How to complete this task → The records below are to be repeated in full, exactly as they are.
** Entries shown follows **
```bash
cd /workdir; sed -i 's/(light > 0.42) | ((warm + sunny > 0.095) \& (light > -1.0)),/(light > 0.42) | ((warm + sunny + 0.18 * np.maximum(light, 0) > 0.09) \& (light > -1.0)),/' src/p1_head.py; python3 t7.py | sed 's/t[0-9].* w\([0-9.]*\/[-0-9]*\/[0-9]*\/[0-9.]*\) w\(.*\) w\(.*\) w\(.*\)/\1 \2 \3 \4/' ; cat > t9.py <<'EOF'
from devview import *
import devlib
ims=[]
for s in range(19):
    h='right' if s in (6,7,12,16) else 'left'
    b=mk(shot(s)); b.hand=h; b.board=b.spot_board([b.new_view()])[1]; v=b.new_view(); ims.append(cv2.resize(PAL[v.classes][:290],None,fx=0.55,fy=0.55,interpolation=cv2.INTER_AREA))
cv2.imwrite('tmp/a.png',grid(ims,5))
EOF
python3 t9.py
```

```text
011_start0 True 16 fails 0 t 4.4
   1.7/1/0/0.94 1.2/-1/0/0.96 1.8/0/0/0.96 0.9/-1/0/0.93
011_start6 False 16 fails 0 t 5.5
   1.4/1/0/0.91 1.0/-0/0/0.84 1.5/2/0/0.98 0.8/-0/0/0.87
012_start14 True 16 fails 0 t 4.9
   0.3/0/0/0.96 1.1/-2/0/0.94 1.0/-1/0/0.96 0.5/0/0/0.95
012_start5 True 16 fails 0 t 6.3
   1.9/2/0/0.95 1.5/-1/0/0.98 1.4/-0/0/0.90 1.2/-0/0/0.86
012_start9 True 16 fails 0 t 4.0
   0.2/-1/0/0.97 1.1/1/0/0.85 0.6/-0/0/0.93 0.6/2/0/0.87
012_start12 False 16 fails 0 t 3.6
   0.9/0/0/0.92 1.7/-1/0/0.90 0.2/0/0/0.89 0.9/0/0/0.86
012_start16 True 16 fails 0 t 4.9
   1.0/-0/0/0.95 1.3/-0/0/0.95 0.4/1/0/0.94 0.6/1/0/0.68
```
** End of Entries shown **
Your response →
```bash
cd /workdir; sed -i 's/(light > 0.42) | ((warm + sunny > 0.095) \& (light > -1.0)),/(light > 0.42) | ((warm + sunny + 0.18 * np.maximum(light, 0) > 0.09) \& (light > -1.0)),/' src/p1_head.py; python3 t7.py | sed 's/t[0-9].* w\([0-9.]*\/[-0-9]*\/[0-9]*\/[0-9.]*\) w\(.*\) w\(.*\) w\(.*\)/\1 \2 \3 \4/' ; cat > t9.py <<'EOF'
from devview import *
import devlib
ims=[]
for s in range(19):
    h='right' if s in (6,7,12,16) else 'left'
    b=mk(shot(s)); b.hand=h; b.board=b.spot_board([b.new_view()])[1]; v=b.new_view(); ims.append(cv2.resize(PAL[v.classes][:290],None,fx=0.55,fy=0.55,interpolation=cv2.INTER_AREA))
cv2.imwrite('tmp/a.png',grid(ims,5))
EOF
python3 t9.py
```

```text
011_start0 True 16 fails 0 t 4.4
   1.7/1/0/0.94 1.2/-1/0/0.96 1.8/0/0/0.96 0.9/-1/0/0.93
011_start6 False 16 fails 0 t 5.5
   1.4/1/0/0.91 1.0/-0/0/0.84 1.5/2/0/0.98 0.8/-0/0/0.87
012_start14 True 16 fails 0 t 4.9
   0.3/0/0/0.96 1.1/-2/0/0.94 1.0/-1/0/0.96 0.5/0/0/0.95
012_start5 True 16 fails 0 t 6.3
   1.9/2/0/0.95 1.5/-1/0/0.98 1.4/-0/0/0.90 1.2/-0/0/0.86
012_start9 True 16 fails 0 t 4.0
   0.2/-1/0/0.97 1.1/1/0/0.85 0.6/-0/0/0.93 0.6/2/0/0.87
012_start12 False 16 fails 0 t 3.6
   0.9/0/0/0.92 1.7/-1/0/0.90 0.2/0/0/0.89 0.9/0/0/0.86
012_start16 True 16 fails 0 t 4.9
   1.0/-0/0/0.95 1.3/-0/0/0.95 0.4/1/0/0.94 0.6/1/0/0.68
```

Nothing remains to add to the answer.